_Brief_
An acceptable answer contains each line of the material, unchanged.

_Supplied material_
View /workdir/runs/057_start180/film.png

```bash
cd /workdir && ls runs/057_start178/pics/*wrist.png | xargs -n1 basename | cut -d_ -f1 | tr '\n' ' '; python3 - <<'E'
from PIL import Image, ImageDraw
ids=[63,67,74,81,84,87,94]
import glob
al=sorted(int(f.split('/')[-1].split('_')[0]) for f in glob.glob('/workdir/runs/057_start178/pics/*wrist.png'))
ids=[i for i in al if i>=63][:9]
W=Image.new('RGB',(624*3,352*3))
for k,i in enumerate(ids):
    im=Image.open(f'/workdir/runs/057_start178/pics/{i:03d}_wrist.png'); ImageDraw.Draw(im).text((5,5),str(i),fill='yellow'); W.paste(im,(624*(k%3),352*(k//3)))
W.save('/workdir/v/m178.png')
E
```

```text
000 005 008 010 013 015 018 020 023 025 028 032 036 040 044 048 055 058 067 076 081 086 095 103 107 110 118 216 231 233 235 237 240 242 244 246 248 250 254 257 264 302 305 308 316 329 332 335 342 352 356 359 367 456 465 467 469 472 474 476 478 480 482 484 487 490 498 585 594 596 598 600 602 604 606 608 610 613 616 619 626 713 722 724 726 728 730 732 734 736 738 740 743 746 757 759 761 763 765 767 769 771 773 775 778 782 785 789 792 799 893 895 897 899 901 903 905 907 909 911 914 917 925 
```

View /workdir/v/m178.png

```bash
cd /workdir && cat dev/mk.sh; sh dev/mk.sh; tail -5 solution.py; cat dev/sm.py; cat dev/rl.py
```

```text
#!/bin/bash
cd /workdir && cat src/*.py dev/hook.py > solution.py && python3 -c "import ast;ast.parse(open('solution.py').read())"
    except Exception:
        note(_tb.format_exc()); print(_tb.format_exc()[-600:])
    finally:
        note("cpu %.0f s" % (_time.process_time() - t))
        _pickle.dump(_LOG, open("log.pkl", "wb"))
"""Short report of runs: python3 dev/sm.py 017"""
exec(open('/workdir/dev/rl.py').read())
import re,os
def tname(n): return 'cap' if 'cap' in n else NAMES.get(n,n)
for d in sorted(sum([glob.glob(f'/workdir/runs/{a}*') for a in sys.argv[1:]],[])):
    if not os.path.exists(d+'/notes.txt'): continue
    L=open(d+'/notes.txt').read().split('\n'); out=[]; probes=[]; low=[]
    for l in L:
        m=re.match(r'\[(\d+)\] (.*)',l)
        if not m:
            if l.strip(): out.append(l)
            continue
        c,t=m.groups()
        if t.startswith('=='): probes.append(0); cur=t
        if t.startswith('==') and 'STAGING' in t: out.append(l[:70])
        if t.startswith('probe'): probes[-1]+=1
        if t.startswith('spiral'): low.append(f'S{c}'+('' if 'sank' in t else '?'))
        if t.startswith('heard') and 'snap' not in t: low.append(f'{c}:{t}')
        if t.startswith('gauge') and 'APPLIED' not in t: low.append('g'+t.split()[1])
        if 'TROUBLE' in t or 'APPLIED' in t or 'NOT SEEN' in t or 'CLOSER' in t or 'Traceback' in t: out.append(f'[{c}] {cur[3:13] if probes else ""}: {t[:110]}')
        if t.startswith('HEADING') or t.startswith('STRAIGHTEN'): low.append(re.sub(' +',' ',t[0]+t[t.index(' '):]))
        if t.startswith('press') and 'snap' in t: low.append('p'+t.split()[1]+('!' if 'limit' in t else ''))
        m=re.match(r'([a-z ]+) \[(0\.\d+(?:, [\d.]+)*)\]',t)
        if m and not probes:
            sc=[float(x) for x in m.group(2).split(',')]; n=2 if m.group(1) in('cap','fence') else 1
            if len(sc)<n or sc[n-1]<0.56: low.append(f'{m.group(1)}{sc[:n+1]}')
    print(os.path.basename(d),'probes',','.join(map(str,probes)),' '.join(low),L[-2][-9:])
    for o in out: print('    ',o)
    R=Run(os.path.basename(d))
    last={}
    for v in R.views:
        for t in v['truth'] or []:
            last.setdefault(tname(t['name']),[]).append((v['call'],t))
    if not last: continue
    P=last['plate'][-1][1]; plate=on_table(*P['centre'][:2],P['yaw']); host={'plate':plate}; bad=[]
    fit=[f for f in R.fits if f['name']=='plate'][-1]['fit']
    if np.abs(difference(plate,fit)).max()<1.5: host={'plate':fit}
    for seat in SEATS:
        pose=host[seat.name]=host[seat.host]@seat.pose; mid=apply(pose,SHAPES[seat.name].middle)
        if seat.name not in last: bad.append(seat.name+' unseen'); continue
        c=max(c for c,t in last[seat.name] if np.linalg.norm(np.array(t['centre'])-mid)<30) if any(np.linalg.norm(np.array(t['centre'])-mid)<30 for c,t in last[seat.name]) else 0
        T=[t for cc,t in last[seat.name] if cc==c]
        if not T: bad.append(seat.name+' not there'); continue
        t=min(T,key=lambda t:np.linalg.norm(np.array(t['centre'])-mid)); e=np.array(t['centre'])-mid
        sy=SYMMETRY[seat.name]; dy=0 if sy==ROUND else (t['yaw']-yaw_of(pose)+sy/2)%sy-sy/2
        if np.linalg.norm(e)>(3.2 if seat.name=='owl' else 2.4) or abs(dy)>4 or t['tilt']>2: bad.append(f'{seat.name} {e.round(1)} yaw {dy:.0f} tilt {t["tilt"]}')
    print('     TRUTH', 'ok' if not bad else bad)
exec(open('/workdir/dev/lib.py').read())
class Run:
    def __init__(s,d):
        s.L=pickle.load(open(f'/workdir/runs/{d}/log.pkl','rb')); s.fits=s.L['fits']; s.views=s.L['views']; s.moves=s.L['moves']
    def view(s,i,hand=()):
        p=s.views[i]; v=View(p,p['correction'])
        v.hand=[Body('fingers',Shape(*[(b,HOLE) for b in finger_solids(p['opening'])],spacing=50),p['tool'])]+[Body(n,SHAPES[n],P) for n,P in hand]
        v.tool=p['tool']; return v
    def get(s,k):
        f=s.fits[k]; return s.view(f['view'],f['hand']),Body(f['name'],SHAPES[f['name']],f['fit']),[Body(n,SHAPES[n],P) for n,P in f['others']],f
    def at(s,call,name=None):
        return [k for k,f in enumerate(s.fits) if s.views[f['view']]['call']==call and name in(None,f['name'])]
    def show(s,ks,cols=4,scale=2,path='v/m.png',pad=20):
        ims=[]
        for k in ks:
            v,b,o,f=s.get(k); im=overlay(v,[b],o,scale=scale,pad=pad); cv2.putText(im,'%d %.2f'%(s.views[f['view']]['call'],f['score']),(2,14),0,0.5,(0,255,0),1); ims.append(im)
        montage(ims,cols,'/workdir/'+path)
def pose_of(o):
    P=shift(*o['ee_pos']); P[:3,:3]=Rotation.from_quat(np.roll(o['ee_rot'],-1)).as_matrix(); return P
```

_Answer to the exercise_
View /workdir/runs/057_start180/film.png

```bash
cd /workdir && ls runs/057_start178/pics/*wrist.png | xargs -n1 basename | cut -d_ -f1 | tr '\n' ' '; python3 - <<'E'
from PIL import Image, ImageDraw
ids=[63,67,74,81,84,87,94]
import glob
al=sorted(int(f.split('/')[-1].split('_')[0]) for f in glob.glob('/workdir/runs/057_start178/pics/*wrist.png'))
ids=[i for i in al if i>=63][:9]
W=Image.new('RGB',(624*3,352*3))
for k,i in enumerate(ids):
    im=Image.open(f'/workdir/runs/057_start178/pics/{i:03d}_wrist.png'); ImageDraw.Draw(im).text((5,5),str(i),fill='yellow'); W.paste(im,(624*(k%3),352*(k//3)))
W.save('/workdir/v/m178.png')
E
```

```text
000 005 008 010 013 015 018 020 023 025 028 032 036 040 044 048 055 058 067 076 081 086 095 103 107 110 118 216 231 233 235 237 240 242 244 246 248 250 254 257 264 302 305 308 316 329 332 335 342 352 356 359 367 456 465 467 469 472 474 476 478 480 482 484 487 490 498 585 594 596 598 600 602 604 606 608 610 613 616 619 626 713 722 724 726 728 730 732 734 736 738 740 743 746 757 759 761 763 765 767 769 771 773 775 778 782 785 789 792 799 893 895 897 899 901 903 905 907 909 911 914 917 925 
```

View /workdir/v/m178.png

```bash
cd /workdir && cat dev/mk.sh; sh dev/mk.sh; tail -5 solution.py; cat dev/sm.py; cat dev/rl.py
```

```text
#!/bin/bash
cd /workdir && cat src/*.py dev/hook.py > solution.py && python3 -c "import ast;ast.parse(open('solution.py').read())"
    except Exception:
        note(_tb.format_exc()); print(_tb.format_exc()[-600:])
    finally:
        note("cpu %.0f s" % (_time.process_time() - t))
        _pickle.dump(_LOG, open("log.pkl", "wb"))
"""Short report of runs: python3 dev/sm.py 017"""
exec(open('/workdir/dev/rl.py').read())
import re,os
def tname(n): return 'cap' if 'cap' in n else NAMES.get(n,n)
for d in sorted(sum([glob.glob(f'/workdir/runs/{a}*') for a in sys.argv[1:]],[])):
    if not os.path.exists(d+'/notes.txt'): continue
    L=open(d+'/notes.txt').read().split('\n'); out=[]; probes=[]; low=[]
    for l in L:
        m=re.match(r'\[(\d+)\] (.*)',l)
        if not m:
            if l.strip(): out.append(l)
            continue
        c,t=m.groups()
        if t.startswith('=='): probes.append(0); cur=t
        if t.startswith('==') and 'STAGING' in t: out.append(l[:70])
        if t.startswith('probe'): probes[-1]+=1
        if t.startswith('spiral'): low.append(f'S{c}'+('' if 'sank' in t else '?'))
        if t.startswith('heard') and 'snap' not in t: low.append(f'{c}:{t}')
        if t.startswith('gauge') and 'APPLIED' not in t: low.append('g'+t.split()[1])
        if 'TROUBLE' in t or 'APPLIED' in t or 'NOT SEEN' in t or 'CLOSER' in t or 'Traceback' in t: out.append(f'[{c}] {cur[3:13] if probes else ""}: {t[:110]}')
        if t.startswith('HEADING') or t.startswith('STRAIGHTEN'): low.append(re.sub(' +',' ',t[0]+t[t.index(' '):]))
        if t.startswith('press') and 'snap' in t: low.append('p'+t.split()[1]+('!' if 'limit' in t else ''))
        m=re.match(r'([a-z ]+) \[(0\.\d+(?:, [\d.]+)*)\]',t)
        if m and not probes:
            sc=[float(x) for x in m.group(2).split(',')]; n=2 if m.group(1) in('cap','fence') else 1
            if len(sc)<n or sc[n-1]<0.56: low.append(f'{m.group(1)}{sc[:n+1]}')
    print(os.path.basename(d),'probes',','.join(map(str,probes)),' '.join(low),L[-2][-9:])
    for o in out: print('    ',o)
    R=Run(os.path.basename(d))
    last={}
    for v in R.views:
        for t in v['truth'] or []:
            last.setdefault(tname(t['name']),[]).append((v['call'],t))
    if not last: continue
    P=last['plate'][-1][1]; plate=on_table(*P['centre'][:2],P['yaw']); host={'plate':plate}; bad=[]
    fit=[f for f in R.fits if f['name']=='plate'][-1]['fit']
    if np.abs(difference(plate,fit)).max()<1.5: host={'plate':fit}
    for seat in SEATS:
        pose=host[seat.name]=host[seat.host]@seat.pose; mid=apply(pose,SHAPES[seat.name].middle)
        if seat.name not in last: bad.append(seat.name+' unseen'); continue
        c=max(c for c,t in last[seat.name] if np.linalg.norm(np.array(t['centre'])-mid)<30) if any(np.linalg.norm(np.array(t['centre'])-mid)<30 for c,t in last[seat.name]) else 0
        T=[t for cc,t in last[seat.name] if cc==c]
        if not T: bad.append(seat.name+' not there'); continue
        t=min(T,key=lambda t:np.linalg.norm(np.array(t['centre'])-mid)); e=np.array(t['centre'])-mid
        sy=SYMMETRY[seat.name]; dy=0 if sy==ROUND else (t['yaw']-yaw_of(pose)+sy/2)%sy-sy/2
        if np.linalg.norm(e)>(3.2 if seat.name=='owl' else 2.4) or abs(dy)>4 or t['tilt']>2: bad.append(f'{seat.name} {e.round(1)} yaw {dy:.0f} tilt {t["tilt"]}')
    print('     TRUTH', 'ok' if not bad else bad)
exec(open('/workdir/dev/lib.py').read())
class Run:
    def __init__(s,d):
        s.L=pickle.load(open(f'/workdir/runs/{d}/log.pkl','rb')); s.fits=s.L['fits']; s.views=s.L['views']; s.moves=s.L['moves']
    def view(s,i,hand=()):
        p=s.views[i]; v=View(p,p['correction'])
        v.hand=[Body('fingers',Shape(*[(b,HOLE) for b in finger_solids(p['opening'])],spacing=50),p['tool'])]+[Body(n,SHAPES[n],P) for n,P in hand]
        v.tool=p['tool']; return v
    def get(s,k):
        f=s.fits[k]; return s.view(f['view'],f['hand']),Body(f['name'],SHAPES[f['name']],f['fit']),[Body(n,SHAPES[n],P) for n,P in f['others']],f
    def at(s,call,name=None):
        return [k for k,f in enumerate(s.fits) if s.views[f['view']]['call']==call and name in(None,f['name'])]
    def show(s,ks,cols=4,scale=2,path='v/m.png',pad=20):
        ims=[]
        for k in ks:
            v,b,o,f=s.get(k); im=overlay(v,[b],o,scale=scale,pad=pad); cv2.putText(im,'%d %.2f'%(s.views[f['view']]['call'],f['score']),(2,14),0,0.5,(0,255,0),1); ims.append(im)
        montage(ims,cols,'/workdir/'+path)
def pose_of(o):
    P=shift(*o['ee_pos']); P[:3,:3]=Rotation.from_quat(np.roll(o['ee_rot'],-1)).as_matrix(); return P
```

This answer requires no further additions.